For ongoing accounting support across UAE mainland and free zone trading structures, see Velmont Crest accounting and bookkeeping.
This article is general information only. It is not legal, customs or tax advice. Sharjah Customs fees, designated zone treatment, Hamriyah Free Zone procedures and routing economics change. Confirm the current position with Sharjah Customs, the relevant free zone authority and your tax advisor before relying on any specific figure.
Frequently asked questions
- What is Sharjah Customs?
- It's the customs authority of the emirate of Sharjah, working under the UAE federal customs framework. It handles clearance at Mina Khalid, Khor Fakkan Port, Hamriyah Port, the Sharjah International Airport cargo terminals and the Al Hayl border.

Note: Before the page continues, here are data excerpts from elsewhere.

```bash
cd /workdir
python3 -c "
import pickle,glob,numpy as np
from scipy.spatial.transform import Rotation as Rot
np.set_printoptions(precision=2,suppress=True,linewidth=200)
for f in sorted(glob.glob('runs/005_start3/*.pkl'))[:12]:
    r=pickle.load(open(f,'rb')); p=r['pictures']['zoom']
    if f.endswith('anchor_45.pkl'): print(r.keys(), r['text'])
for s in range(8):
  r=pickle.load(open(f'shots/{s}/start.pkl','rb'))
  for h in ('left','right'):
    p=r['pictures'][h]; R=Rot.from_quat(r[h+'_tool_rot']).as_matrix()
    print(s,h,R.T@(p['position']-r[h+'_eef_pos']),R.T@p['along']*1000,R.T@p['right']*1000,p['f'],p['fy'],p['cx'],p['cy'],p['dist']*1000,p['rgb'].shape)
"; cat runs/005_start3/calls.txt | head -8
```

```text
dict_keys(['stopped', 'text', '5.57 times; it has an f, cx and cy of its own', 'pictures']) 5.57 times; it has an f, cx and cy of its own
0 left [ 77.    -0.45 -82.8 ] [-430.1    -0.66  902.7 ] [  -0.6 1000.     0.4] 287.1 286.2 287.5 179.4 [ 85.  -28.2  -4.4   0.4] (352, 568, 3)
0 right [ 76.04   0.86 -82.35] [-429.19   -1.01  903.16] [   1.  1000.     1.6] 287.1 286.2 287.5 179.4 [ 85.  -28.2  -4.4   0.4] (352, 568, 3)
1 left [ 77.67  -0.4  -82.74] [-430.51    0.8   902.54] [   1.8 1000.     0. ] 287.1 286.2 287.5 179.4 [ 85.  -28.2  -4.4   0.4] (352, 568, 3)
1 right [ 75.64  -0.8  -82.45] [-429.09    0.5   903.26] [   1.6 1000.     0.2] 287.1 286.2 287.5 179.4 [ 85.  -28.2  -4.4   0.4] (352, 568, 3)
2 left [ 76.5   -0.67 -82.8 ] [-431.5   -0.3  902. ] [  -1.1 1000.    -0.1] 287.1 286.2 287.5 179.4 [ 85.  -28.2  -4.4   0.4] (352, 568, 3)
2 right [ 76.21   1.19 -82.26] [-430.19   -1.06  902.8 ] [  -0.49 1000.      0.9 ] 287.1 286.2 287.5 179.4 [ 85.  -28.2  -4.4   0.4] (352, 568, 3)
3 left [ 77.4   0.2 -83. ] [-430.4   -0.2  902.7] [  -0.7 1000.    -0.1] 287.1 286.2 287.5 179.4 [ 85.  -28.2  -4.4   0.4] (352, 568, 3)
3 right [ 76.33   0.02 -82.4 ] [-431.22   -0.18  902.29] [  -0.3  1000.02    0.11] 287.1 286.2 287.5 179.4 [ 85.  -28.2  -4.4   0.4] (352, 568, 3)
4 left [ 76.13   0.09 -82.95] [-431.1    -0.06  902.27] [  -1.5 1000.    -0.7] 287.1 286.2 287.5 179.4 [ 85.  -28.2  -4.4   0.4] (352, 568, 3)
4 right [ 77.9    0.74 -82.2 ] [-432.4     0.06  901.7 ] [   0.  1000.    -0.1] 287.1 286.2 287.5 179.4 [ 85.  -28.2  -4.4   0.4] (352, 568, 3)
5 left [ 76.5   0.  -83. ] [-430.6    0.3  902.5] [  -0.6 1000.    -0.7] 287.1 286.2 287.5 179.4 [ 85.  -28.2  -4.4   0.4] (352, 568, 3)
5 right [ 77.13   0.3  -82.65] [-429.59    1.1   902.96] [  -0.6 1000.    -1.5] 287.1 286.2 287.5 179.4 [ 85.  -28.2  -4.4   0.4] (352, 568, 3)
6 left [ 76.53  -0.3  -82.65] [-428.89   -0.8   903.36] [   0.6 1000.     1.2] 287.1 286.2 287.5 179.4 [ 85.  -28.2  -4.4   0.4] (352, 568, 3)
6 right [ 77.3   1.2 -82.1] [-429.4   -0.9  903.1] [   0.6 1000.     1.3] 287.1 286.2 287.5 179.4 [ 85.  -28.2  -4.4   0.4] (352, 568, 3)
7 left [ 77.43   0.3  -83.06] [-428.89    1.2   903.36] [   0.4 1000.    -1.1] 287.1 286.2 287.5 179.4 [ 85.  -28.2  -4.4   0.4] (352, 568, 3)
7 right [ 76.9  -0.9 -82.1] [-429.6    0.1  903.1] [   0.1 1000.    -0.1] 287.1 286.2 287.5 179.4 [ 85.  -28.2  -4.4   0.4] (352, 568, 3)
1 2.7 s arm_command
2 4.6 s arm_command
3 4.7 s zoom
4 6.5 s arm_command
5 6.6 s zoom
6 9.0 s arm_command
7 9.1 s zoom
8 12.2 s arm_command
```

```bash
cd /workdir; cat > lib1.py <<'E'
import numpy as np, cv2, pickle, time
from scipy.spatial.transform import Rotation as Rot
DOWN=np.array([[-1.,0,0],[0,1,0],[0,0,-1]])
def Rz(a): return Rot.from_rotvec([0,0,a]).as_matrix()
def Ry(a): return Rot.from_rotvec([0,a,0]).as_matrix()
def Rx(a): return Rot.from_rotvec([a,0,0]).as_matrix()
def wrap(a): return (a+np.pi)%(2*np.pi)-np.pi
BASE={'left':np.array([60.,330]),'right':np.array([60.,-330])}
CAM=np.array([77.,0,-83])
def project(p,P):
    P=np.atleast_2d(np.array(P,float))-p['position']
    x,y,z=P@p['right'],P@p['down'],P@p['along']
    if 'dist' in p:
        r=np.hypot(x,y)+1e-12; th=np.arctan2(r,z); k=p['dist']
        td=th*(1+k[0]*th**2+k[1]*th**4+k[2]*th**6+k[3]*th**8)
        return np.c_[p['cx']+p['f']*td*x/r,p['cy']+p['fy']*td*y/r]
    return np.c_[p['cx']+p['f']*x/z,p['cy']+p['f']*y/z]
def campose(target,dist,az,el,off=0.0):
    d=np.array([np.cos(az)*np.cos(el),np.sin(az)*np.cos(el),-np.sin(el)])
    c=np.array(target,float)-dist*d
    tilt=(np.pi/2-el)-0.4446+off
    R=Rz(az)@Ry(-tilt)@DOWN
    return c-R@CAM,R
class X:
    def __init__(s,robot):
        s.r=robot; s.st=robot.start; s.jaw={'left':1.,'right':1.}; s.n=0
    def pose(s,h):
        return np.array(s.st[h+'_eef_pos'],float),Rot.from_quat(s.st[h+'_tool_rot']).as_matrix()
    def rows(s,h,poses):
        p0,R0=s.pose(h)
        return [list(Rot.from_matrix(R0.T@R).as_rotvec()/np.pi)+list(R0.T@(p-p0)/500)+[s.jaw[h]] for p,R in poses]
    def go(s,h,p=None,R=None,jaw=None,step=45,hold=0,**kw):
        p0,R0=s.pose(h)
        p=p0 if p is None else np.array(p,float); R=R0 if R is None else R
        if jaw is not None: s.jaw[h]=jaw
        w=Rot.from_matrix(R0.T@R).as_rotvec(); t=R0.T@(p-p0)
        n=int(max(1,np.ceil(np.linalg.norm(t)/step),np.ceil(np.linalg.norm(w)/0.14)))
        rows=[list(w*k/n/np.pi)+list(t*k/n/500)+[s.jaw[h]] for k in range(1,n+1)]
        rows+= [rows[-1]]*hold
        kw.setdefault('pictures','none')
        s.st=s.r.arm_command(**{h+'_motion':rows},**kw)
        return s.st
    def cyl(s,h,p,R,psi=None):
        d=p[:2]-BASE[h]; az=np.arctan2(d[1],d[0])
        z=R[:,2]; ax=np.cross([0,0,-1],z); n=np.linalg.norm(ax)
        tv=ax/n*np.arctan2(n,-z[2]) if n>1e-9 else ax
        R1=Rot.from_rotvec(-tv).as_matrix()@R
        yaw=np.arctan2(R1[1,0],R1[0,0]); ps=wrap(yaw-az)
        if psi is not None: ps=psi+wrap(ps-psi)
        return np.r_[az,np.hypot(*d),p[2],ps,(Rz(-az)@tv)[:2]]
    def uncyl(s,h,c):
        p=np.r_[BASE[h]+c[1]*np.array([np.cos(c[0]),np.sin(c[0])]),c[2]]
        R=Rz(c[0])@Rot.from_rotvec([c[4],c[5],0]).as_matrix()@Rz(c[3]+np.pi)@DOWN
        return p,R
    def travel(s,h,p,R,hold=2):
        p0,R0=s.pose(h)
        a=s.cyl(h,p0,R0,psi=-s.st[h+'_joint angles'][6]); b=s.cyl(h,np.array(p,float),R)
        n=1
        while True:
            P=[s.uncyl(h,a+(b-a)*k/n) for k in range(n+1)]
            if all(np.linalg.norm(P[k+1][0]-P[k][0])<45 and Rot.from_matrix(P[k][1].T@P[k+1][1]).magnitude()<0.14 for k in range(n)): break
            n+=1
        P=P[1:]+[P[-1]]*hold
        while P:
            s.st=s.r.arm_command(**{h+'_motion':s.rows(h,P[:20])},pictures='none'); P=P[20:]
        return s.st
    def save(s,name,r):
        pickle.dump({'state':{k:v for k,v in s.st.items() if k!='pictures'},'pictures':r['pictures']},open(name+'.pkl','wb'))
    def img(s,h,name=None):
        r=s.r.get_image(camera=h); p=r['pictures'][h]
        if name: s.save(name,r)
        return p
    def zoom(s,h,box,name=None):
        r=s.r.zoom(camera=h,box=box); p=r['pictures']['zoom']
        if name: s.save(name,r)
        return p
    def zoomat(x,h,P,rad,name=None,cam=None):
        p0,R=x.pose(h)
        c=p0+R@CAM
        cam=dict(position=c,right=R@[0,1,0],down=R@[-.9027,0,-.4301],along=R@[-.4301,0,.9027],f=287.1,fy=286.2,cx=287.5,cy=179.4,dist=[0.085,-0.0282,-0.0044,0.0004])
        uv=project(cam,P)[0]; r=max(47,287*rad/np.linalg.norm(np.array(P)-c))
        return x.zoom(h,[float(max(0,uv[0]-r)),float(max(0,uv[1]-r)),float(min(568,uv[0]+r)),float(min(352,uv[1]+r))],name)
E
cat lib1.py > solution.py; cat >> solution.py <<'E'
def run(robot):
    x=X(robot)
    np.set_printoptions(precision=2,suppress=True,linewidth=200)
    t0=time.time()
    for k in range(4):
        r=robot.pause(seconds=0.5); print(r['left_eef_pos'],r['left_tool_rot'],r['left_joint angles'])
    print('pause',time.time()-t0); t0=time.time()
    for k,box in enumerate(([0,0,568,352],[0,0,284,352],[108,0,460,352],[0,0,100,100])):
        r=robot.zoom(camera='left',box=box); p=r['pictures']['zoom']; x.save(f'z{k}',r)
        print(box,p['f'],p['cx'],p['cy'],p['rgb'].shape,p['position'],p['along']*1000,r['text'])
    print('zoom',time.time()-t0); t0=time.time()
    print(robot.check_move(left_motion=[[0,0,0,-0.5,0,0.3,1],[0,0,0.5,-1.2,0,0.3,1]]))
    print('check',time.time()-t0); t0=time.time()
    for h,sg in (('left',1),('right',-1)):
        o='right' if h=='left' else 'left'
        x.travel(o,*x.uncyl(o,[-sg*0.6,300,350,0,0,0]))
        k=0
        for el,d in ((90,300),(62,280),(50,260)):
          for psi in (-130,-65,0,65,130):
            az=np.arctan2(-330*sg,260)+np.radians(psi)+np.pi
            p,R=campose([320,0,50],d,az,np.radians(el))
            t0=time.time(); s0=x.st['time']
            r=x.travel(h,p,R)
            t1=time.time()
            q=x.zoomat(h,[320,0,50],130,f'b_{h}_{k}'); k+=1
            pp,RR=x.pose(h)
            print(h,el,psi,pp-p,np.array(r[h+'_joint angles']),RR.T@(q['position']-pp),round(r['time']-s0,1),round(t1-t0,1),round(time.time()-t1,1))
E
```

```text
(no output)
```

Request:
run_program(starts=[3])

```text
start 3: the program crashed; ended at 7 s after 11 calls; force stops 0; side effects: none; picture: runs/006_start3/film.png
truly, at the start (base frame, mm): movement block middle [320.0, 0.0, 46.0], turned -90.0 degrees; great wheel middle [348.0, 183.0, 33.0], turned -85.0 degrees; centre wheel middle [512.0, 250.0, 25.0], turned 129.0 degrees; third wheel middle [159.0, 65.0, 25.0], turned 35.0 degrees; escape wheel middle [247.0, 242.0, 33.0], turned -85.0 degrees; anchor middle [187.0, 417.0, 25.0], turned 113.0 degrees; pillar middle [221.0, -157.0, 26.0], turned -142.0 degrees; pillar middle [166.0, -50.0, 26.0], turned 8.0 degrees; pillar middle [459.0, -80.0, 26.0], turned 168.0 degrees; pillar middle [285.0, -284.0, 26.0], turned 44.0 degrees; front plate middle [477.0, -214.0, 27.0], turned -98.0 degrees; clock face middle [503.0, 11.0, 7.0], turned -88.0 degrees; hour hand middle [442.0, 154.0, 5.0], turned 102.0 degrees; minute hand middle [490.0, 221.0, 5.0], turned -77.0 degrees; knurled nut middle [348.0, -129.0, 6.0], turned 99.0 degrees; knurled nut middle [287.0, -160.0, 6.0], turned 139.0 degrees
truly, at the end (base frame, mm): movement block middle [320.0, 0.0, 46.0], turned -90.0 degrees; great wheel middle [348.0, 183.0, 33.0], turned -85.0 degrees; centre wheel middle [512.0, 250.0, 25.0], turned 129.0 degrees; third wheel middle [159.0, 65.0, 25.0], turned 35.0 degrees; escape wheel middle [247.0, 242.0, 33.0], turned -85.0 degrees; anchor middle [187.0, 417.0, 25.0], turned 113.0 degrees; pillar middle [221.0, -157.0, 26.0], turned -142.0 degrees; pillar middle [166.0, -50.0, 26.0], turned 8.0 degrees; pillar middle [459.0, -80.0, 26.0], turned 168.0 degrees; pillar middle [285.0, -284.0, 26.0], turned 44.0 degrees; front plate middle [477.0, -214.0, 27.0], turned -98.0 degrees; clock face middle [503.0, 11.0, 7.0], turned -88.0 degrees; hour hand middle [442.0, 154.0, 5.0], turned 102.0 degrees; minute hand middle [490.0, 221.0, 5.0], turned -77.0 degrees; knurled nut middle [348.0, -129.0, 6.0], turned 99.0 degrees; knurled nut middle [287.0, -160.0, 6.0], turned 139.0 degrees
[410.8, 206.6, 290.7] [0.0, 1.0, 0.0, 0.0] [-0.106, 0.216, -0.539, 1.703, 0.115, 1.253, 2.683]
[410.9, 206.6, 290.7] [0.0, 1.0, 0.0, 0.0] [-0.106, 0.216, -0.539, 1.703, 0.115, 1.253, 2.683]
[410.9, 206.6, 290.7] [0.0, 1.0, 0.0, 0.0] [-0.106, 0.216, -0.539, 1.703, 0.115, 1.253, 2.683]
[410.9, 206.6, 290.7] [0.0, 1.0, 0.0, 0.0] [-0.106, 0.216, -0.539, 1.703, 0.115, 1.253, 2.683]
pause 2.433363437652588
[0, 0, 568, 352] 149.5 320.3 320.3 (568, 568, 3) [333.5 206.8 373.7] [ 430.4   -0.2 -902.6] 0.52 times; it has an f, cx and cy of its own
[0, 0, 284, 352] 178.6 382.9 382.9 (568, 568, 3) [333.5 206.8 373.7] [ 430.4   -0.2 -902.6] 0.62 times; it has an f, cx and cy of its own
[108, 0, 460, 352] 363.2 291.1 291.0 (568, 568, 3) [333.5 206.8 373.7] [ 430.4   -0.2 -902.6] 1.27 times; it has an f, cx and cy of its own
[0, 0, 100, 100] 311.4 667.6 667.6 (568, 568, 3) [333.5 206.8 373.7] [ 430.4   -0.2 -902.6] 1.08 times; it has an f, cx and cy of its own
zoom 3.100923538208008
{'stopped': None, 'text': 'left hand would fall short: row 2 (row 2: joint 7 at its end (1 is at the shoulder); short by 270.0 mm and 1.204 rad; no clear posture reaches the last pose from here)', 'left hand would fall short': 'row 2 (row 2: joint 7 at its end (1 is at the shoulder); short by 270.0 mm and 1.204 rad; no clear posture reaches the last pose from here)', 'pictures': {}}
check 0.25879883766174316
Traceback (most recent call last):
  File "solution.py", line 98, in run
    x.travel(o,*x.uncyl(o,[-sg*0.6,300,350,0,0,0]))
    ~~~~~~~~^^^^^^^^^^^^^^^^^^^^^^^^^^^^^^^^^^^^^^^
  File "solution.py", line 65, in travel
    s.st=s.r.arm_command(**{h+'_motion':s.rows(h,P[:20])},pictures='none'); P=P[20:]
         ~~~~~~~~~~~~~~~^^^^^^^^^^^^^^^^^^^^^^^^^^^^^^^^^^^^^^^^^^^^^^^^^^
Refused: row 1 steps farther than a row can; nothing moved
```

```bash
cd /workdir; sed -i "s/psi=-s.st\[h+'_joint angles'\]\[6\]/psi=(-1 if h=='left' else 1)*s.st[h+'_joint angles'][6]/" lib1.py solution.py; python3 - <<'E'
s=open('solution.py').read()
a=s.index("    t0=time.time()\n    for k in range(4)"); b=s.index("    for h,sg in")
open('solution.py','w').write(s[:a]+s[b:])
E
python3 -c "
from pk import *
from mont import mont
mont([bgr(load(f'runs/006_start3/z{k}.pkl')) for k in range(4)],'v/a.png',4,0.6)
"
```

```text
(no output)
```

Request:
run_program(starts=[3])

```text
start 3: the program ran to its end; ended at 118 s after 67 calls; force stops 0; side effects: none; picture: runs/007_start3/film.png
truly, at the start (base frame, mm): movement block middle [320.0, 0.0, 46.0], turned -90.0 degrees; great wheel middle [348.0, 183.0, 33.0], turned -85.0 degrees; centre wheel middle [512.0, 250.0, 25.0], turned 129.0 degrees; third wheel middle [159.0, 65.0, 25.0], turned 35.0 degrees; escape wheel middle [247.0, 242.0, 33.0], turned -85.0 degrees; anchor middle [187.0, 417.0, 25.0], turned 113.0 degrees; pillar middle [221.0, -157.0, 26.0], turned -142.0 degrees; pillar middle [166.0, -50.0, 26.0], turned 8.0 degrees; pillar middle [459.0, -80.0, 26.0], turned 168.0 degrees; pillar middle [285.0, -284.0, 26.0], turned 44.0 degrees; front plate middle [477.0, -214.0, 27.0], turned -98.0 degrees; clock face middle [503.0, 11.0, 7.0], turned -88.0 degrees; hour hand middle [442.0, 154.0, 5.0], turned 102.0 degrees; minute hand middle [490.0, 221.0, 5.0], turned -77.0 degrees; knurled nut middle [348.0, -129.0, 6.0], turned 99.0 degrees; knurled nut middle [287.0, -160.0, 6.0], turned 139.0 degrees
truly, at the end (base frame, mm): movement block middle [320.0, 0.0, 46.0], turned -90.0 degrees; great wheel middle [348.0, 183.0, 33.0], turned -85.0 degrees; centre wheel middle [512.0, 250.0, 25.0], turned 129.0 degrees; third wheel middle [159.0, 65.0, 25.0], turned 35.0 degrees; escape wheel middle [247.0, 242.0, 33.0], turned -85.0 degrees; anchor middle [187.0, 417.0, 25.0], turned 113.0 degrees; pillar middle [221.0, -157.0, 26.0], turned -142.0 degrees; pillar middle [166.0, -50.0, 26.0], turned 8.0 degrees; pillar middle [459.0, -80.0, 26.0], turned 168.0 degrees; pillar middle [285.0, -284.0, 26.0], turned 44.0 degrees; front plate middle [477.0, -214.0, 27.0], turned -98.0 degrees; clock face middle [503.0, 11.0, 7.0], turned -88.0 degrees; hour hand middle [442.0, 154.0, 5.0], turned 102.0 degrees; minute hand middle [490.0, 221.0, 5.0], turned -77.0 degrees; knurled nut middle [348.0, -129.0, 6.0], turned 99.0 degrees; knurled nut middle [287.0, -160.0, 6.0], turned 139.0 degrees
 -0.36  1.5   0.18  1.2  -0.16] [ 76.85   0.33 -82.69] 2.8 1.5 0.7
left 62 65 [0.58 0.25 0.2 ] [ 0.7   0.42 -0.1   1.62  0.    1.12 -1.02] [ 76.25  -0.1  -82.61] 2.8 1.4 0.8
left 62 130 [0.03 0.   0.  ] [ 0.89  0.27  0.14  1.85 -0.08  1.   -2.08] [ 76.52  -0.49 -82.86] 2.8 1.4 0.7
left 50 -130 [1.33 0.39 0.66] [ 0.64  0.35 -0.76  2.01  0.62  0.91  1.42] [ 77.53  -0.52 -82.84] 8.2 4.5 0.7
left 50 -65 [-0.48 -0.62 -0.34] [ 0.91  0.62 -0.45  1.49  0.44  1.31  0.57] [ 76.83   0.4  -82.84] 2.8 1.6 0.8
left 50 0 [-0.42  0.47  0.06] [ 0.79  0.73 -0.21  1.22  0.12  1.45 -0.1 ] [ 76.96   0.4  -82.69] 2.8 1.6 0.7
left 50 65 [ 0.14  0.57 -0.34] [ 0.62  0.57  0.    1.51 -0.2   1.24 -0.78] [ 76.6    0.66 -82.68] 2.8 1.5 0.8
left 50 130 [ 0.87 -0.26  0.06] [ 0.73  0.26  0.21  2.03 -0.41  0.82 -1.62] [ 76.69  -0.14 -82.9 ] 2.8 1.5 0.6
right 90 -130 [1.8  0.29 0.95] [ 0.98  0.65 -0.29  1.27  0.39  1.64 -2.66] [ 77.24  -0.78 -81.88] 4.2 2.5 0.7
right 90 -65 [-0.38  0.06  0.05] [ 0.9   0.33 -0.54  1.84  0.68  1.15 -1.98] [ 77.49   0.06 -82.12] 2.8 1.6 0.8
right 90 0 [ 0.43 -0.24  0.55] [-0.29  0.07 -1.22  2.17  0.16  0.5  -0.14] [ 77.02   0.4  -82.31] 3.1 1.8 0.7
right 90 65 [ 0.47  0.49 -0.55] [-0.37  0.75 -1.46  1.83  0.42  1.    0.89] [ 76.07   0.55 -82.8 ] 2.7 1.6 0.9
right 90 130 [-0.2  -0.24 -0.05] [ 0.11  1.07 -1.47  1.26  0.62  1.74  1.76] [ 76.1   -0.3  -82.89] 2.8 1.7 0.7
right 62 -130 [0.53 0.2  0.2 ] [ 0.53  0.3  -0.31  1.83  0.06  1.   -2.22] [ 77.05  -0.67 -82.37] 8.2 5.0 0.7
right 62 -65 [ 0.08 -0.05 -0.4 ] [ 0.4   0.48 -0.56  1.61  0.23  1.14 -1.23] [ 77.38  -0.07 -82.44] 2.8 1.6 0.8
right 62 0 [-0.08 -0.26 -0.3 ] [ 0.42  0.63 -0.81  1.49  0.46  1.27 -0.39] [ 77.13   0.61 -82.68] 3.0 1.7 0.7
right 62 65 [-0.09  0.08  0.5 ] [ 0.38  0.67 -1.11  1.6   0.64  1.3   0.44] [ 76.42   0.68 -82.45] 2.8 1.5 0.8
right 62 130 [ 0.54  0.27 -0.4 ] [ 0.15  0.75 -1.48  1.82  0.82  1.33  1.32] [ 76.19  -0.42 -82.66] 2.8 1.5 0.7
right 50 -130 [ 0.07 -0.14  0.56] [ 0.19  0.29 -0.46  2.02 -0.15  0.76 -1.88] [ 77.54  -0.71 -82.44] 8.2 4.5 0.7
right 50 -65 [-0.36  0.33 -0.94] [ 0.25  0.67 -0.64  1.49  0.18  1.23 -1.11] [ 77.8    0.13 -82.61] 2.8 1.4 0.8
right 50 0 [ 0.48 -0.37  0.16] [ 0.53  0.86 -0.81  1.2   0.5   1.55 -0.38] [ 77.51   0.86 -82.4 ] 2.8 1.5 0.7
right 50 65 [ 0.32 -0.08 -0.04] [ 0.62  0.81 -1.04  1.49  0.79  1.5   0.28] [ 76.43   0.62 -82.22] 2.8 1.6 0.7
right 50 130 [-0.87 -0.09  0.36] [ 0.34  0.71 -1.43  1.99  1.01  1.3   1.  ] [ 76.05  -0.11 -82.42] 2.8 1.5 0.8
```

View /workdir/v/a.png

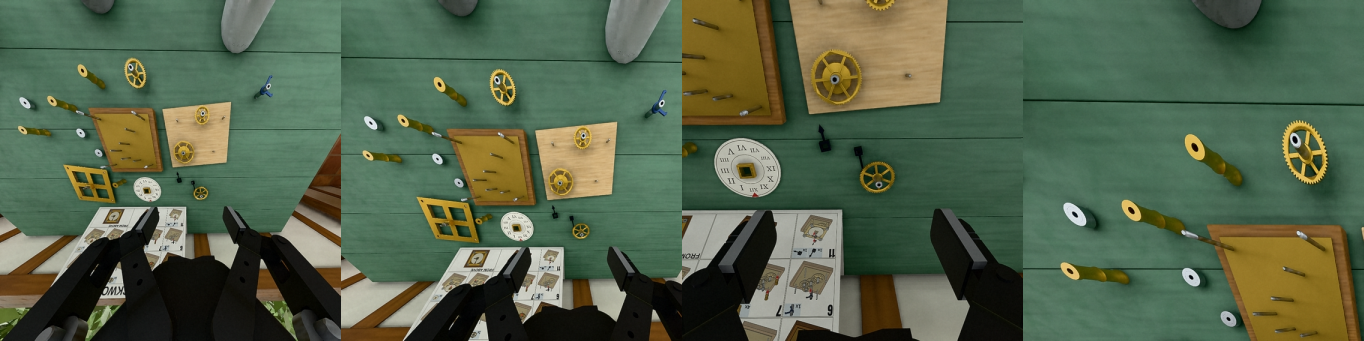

- Is Khor Fakkan a Sharjah port?
- Yes. Khor Fakkan is a deep-water port on the UAE's Indian Ocean coast, sitting outside the Strait of Hormuz, and Sharjah Customs runs it. It's one of the largest container transhipment hubs in the region and a genuine alternative when you'd rather not route through the Gulf-facing ports.
- Does my Dubai Customs registration cover Sharjah?
- No, and this trips people up constantly. Each emirate runs its own customs authority. To clear anything through Sharjah ports, the airport or the border, you need a separate Sharjah Customs registration.
- How much does Sharjah Customs registration cost?
- Around AED 120 for new registration. Annual renewal runs AED 200 to AED 1,000 depending on business type — clearing agents sit at the top of that range.
- How long does Sharjah Customs registration take?
- Usually 1 to 3 business days once you've submitted a complete application. When it drags, it's almost always a missing or expired supporting document holding things up.
- Is Hamriyah Free Zone a designated zone?
- Yes. Hamriyah Free Zone is listed as a designated zone for UAE VAT under the Federal Tax Authority framework. Goods sitting inside the zone are out of scope for UAE VAT and outside UAE customs territory for duty — that only changes when they leave the zone for domestic consumption.
- Can a free zone company import through Sharjah ports?
- Yes — Hamriyah Free Zone, SAIF Zone and Sharjah Media City entities all use Sharjah ports routinely. Mainland and free zone companies both need Sharjah Customs registration either way. What changes is the workflow: goods bound for the zone get designated-zone treatment, goods bound for the mainland get cleared for consumption.